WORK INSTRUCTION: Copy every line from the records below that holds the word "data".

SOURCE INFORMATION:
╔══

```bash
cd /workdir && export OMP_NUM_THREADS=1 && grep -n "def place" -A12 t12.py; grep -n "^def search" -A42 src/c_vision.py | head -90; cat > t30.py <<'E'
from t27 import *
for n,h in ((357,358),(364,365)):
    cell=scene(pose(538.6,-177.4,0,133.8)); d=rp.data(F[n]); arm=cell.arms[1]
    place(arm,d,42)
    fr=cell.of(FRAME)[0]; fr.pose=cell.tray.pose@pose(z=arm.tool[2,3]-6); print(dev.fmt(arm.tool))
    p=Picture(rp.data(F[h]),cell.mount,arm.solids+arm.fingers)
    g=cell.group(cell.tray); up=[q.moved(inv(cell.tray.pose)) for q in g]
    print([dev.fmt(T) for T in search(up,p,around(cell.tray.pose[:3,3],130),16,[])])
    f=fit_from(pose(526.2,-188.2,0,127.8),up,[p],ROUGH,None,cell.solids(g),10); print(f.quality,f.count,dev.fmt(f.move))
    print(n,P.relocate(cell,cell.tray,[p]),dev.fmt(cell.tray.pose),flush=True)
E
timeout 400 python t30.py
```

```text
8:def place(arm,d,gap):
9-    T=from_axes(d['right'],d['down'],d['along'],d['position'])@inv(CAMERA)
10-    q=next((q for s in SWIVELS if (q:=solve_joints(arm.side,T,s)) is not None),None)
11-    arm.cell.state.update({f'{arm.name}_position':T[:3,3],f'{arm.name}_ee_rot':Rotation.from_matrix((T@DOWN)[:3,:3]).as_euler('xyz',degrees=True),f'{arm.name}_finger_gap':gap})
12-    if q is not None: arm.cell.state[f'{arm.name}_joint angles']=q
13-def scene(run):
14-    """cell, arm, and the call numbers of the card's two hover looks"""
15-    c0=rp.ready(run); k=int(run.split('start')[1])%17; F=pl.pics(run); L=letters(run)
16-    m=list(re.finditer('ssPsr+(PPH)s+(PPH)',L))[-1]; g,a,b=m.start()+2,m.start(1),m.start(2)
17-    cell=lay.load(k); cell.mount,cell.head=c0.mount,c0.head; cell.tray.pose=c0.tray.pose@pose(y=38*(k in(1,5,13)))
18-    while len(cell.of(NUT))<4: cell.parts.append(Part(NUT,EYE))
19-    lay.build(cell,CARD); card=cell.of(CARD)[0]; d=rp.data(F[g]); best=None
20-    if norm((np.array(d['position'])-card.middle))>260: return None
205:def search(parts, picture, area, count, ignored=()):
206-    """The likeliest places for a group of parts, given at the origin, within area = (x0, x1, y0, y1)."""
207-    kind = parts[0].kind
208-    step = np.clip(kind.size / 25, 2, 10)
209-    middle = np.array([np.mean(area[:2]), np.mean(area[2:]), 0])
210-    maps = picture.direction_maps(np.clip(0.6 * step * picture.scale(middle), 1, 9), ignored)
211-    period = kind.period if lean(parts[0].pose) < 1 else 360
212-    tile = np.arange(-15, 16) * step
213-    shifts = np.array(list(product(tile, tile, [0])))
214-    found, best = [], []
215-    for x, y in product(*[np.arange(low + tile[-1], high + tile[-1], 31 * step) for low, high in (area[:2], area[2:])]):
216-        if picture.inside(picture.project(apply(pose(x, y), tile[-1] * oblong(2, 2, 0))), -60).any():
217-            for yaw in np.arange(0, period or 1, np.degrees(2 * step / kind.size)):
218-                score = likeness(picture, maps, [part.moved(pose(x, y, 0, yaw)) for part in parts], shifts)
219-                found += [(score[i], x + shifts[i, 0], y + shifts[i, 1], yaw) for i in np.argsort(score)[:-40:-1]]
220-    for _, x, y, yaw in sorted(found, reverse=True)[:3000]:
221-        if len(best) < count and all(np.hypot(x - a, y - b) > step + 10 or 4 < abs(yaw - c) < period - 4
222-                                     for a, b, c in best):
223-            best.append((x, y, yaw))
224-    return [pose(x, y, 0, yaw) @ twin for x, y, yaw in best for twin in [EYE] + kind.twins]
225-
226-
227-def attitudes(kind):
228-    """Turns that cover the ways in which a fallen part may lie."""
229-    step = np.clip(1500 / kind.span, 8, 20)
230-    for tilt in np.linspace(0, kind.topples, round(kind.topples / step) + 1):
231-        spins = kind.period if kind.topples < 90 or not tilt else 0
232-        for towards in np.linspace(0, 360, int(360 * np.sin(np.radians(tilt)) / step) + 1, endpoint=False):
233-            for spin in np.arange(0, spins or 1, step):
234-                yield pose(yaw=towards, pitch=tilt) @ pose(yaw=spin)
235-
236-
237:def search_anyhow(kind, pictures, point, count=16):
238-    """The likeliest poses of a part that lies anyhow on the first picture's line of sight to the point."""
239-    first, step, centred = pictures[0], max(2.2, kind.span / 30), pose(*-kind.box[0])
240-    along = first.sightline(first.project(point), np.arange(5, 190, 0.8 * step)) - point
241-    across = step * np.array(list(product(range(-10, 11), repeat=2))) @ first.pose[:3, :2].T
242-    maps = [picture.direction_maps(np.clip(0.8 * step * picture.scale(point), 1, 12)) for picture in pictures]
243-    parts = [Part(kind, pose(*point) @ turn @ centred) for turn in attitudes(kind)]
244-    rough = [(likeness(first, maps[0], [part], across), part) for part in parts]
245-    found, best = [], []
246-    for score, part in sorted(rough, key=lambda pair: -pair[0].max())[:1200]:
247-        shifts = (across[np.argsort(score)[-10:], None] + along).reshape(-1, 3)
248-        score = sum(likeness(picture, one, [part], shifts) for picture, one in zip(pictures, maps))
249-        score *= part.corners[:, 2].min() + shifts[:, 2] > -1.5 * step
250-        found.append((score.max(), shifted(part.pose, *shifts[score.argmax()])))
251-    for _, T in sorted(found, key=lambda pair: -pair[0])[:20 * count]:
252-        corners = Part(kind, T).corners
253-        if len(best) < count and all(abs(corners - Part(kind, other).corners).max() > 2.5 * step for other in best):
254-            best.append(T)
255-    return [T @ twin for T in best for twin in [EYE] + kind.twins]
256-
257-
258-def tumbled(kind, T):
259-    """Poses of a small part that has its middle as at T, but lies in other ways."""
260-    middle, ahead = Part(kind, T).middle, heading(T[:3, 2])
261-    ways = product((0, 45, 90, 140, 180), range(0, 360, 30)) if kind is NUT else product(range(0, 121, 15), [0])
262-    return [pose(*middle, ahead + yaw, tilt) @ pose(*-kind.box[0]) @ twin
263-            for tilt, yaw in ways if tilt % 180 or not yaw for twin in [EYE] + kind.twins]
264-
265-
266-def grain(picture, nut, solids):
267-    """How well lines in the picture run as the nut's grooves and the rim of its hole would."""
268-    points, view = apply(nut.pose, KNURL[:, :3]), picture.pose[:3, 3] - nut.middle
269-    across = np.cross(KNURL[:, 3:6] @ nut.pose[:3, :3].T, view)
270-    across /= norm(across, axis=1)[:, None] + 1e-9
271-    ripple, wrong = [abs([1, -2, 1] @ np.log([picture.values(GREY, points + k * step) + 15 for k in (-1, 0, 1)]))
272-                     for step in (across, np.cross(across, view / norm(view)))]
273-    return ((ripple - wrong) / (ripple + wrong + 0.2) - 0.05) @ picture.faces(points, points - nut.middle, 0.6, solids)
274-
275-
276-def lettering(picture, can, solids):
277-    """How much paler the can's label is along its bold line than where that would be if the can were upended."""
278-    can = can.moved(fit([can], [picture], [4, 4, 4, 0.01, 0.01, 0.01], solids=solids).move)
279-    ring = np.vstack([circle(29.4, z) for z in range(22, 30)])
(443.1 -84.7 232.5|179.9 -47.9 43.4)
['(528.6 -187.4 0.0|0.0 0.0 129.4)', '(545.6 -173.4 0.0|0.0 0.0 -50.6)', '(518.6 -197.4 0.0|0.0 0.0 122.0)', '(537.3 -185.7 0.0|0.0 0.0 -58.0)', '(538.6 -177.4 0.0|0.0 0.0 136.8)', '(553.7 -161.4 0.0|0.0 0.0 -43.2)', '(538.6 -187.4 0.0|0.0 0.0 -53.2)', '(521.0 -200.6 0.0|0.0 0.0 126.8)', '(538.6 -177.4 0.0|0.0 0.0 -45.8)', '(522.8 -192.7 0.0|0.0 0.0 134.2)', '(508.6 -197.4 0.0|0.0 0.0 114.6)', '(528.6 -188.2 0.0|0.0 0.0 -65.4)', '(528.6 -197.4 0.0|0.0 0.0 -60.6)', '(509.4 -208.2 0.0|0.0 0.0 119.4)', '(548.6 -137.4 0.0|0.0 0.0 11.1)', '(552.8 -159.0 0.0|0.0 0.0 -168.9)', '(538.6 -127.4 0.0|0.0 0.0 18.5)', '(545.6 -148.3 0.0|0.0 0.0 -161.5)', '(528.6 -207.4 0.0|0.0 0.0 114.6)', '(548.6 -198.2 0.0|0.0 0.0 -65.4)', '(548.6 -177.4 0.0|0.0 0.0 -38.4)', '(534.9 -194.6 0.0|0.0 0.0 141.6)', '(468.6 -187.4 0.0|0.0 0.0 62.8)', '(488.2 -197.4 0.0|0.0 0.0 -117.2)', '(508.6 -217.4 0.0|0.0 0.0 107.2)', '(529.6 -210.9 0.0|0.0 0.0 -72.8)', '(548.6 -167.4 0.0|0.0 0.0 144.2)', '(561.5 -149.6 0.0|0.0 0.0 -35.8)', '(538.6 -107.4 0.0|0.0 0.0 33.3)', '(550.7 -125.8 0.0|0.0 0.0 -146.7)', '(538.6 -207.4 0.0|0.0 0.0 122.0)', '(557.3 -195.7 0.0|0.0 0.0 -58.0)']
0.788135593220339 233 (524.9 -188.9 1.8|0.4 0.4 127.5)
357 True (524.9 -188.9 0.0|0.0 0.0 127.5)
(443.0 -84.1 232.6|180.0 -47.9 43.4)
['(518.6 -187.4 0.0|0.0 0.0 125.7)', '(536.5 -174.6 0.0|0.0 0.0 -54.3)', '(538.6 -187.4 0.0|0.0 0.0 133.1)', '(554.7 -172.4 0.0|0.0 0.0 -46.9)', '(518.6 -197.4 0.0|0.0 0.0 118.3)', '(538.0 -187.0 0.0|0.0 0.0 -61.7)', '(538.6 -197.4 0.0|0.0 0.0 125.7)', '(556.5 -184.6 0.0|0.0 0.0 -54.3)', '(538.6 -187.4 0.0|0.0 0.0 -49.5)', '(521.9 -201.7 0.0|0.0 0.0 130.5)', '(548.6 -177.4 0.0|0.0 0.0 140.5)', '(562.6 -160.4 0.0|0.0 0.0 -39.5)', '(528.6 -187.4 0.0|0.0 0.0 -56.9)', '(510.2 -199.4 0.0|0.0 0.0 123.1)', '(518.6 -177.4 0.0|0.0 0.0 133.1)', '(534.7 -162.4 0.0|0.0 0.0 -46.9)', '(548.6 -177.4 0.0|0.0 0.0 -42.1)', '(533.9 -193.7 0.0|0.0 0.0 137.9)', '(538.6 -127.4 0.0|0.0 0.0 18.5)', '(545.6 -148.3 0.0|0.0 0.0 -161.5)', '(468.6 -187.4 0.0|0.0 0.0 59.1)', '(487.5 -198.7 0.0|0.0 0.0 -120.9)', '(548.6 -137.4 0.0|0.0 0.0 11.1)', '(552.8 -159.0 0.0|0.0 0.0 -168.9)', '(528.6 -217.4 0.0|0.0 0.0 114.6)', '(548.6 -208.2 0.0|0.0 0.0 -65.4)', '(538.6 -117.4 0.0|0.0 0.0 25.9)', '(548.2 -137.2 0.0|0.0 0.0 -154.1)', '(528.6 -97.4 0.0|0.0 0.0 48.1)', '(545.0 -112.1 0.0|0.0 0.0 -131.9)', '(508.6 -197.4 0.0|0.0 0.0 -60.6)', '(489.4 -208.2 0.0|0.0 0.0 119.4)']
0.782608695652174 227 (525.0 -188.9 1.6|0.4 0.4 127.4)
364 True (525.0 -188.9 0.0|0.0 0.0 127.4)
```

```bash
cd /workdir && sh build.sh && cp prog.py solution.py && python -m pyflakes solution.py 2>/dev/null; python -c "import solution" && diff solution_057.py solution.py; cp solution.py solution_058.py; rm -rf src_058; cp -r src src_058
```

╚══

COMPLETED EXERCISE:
    cell=scene(pose(538.6,-177.4,0,133.8)); d=rp.data(F[n]); arm=cell.arms[1]
    p=Picture(rp.data(F[h]),cell.mount,arm.solids+arm.fingers)
19-    lay.build(cell,CARD); card=cell.of(CARD)[0]; d=rp.data(F[g]); best=None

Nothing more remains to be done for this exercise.